Perbedaan hariannya kira-kira satu derajat, tingkat terendah dicapai pada pagi hari dan titik
tertinggi antara pukul 5 dan 7 petang (Anfis, 2011).
Dalam praktikum ini, observasi yang akan dilakukan adalah mengamati ada tidaknya
pengaruh dari suhu lingkungan terhadap suhu tubuh manusia. Apakah suhu tubuh tetap
konstan dalam kondisi yang dibuat “ekstrem’ atau fluktuatif mengikuti suhu lingkungan?
Pertanyaan ini akan terjawab dalam pembahasan praktikum ini.

Tinjauan Pustaka
Manusia adalah homoioterm, artinya suhu tubuhnya konstan meskipun suhu
lingkungan berfluktuasi jauh di atas atau di bawah suhu tubuhnya. Kulit memegang peranan
penting dalam mempertahankan suhu tubuh. Di dalam kulit terdapat jaring-jaring pembuluh
darah dan kelenjar keringat yang dikendalikan oleh sistem saraf. Di samping itu terdapat
reseptor berbagai macam sensasi satu di antaranya adalah termoreseptor (Soewolo dkk, 2005:
286-287).
Pusat pengatur panas dalam tubuh adalah hypothalamus. Hipothalamus ini dikenal
sebagai thermostat yang berada dibawah otak. Terdapat dua hipothalamus, yaitu:
hipothalamus anterior yang berfungsi mengatur pembuangan panas dan hipothalamus
posterior yang berfungsi mengatur upaya penyimpanan panas (Anfis, 2011).

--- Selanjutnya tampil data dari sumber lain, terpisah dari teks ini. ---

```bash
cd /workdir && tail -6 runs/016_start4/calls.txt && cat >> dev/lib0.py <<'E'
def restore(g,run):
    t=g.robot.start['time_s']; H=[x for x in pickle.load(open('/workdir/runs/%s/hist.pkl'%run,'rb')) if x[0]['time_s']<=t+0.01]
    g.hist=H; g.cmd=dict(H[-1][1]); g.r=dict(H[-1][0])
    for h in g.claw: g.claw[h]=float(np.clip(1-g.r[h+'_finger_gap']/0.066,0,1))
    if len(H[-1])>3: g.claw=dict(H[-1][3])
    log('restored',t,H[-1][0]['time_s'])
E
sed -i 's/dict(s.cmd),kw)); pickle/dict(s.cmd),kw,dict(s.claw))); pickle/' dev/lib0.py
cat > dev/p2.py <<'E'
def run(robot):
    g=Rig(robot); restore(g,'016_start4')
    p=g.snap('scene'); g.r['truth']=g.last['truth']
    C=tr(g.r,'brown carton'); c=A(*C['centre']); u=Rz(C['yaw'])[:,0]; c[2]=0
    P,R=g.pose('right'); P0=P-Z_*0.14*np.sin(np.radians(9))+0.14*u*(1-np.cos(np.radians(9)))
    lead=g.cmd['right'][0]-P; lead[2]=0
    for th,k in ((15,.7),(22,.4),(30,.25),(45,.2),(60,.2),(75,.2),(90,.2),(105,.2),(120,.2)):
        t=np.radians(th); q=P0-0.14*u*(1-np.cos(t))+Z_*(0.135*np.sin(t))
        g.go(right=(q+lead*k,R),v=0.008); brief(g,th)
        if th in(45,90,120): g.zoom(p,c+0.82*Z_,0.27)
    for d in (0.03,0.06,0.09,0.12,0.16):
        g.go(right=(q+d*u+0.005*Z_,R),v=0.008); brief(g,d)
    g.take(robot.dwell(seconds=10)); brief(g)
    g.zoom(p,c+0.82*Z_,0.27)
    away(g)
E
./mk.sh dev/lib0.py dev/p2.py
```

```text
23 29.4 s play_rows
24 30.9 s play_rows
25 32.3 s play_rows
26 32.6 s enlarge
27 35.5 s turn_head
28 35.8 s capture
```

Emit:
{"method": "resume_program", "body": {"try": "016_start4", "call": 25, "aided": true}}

Bila tubuh merasa panas, ada kecenderungan tubuh meningkatkan kehilangan panas
ke lingkungan; bila tubuh merasa dingin, maka kecenderungannya menurunkan kehilangan
panas. Jumlah panas yang hilang ke lingkungan melalui radiasi dan konduksi-konveksi
ditentukan oleh perbedaan suhu antara kulit dan lingkungan eksternal. Bagian pusat tubuh
merupakan ruang yang memiliki suhu yang dijaga tetap sekitar 37 oC (Soewolo dkk, 2005:
287).
Pada proses termoregulasi, aliran darah kulit sangat berubah-ubah. Vasodilatasi
pembuluh darah kulit, yang memungkinkan peningkatan aliran darah panas ke kulit, akan
meningkatkan kehilangan panas. Sebaliknya, vasokonstriksi pembuluh darah kulit
mengurangi aliran darah ke kulit, sehingga menjaga suhu pusat tubuh konstan, dimana darah
diinsulasi dari lingkungan eksternal, jadi menurunkan kehilangan panas. Respon-respon
vasomotor kulit ini dikoordinasi oleh hipotalamus melalui jalur sistem para simpatik.
Aktivitas simpatetik yang ditingkatkan ke pembuluh kutaneus menghasilkan penghematan
panas vasokonstriksi untuk merespon suhu dingin, sedangkan penurunan aktivitas simpatetik
menghasilkan kehilangan panas vasodilatasi pembuluh darah kulit sebagai respon terhadap
suhu panas (Soewolo dkk, 2005: 287-288).
Bila benda dingin ditempelkan langsung pada kulit, pembuluh darah makin
berkontraksi sampai suhu 15oC. Saat titik mencapai derajat konstriksi maksimum pembuluh
darah mulai berdilatasi. Dilatisi ini disebabkan oleh efek langsung pendinginan setempat
terhadap pembuluh itu sendiri. Mekanisme kontraksi dingin membuat hambatan impuls saraf
datang ke pembuluh tersebut pada suhu mendekati suhu 0oC sehingga pembuluh darah
mencapai vasodilatasi maksimum. Hal ini dapat mencegah pembekuan bagian tubuh yang
terkena terutama tangan dan telinga (Syaifuddin, 2009: 324).
Suhu tubuh dipengaruhi oleh berbagai faktor, yaitu:
1.    Exercise: semakin beratnya exercise maka suhunya akan meningkat 15x, sedangkan pada
atlet dapat meningkat menjadi 20 x dari basal rate-nya.
2.    Hormon: Thyroid (Thyroxine dan Triiodothyronine) adalah pengatur pengatur utama basal
metabolisme rate. Hormon lain adalah testoteron, insulin, dan hormon pertumbuhan dapat
meningkatkan metabolisme rate 5-15%.
3.    Sistem syaraf: selama exercise atau situasi penuh stress, bagian simpatis dari system syaraf
otonom terstimulasi. Neuron-neuron postganglionik melepaskan norepinephrine (NE) dan
juga merangsang pelepasan hormon epinephrine dan norephinephrine (NE) oleh medulla
adrenal sehingga meningkatkan metabolisme rate dari sel tubuh.
4.    Suhu tubuh: meningkatnya suhu tubuh dapat meningkatkan metabolisme rate, setiap
peningkatan 1 % suhu tubuh inti akan meningkatkan kecepatan reaksi biokimia 10 %.
5.    Asupan makanan: makanan dapat meningkatkan 10 – 20 % metabolisme rate terutama intake
tinggi protein.
6.    Berbagai macam factor seperti: gender, iklim dan status malnutrisi (Sunardi, 2008).